Well, my first suggestion would be to use core.time or std.datetime. It has a StopWatch . Isn't that fast enough? He uses any standard monotonous clock for the system, and I hope that it will be fast enough. This is by far the highest accuracy you are going to get (although I donβt know how high accuracy affects speed). However, if it's not fast enough, I'm not sure if your other options are better. As a rule, you get either the second accuracy or high accuracy. There is not much between them. And with high accuracy, as a rule, at least microsecond accuracy, and the question is how much superior it is. 1/4 second accuracy is not entirely normal.
The Cybershadow clock proposal can do the trick - of course, this is your only option, which is standard C as far as I know - but it may or may not be fast enough.
Besides clock ... On Linux, if you want a non-monotonous way to get time with higher accuracy than one second, I find gettimeofday to be your only real option, but I don't know how fast it is. On Windows, the best non-monotonous solution I know of is getSystemTimeAsFiletime , but Windows has a few time functions that you could play with.

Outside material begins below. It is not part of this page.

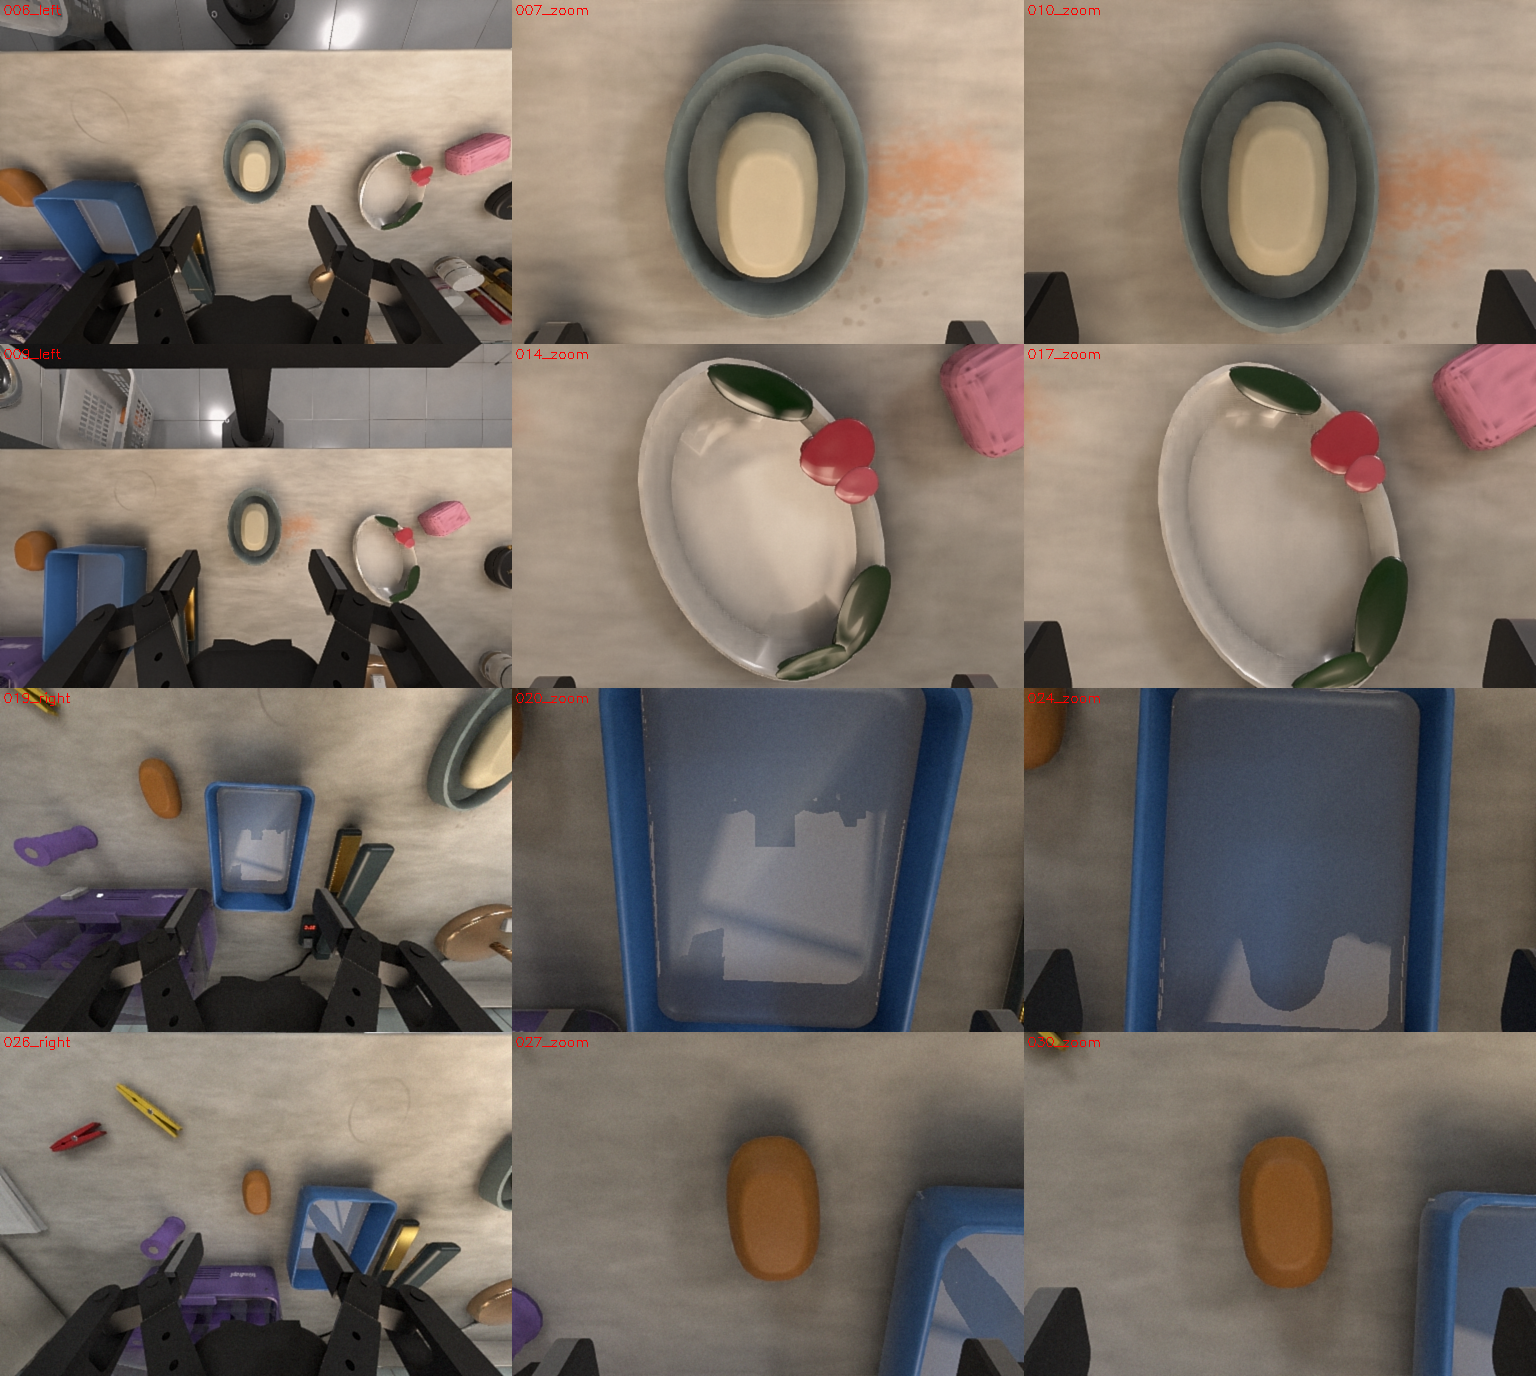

You can look at std.datetime Clock.currStdTime to find out how to make any of them (although it uses clock_gettime in Posix, if available, and this is what core.time uses - albeit with different clocks - so you probably , you want the else part of this function for Linux, if StopWatch too slow for you). However, it will convert to hnsecs from midnight January 1, 1 AD, so depending on what you do with the number, you might want to skip this part of the calculation.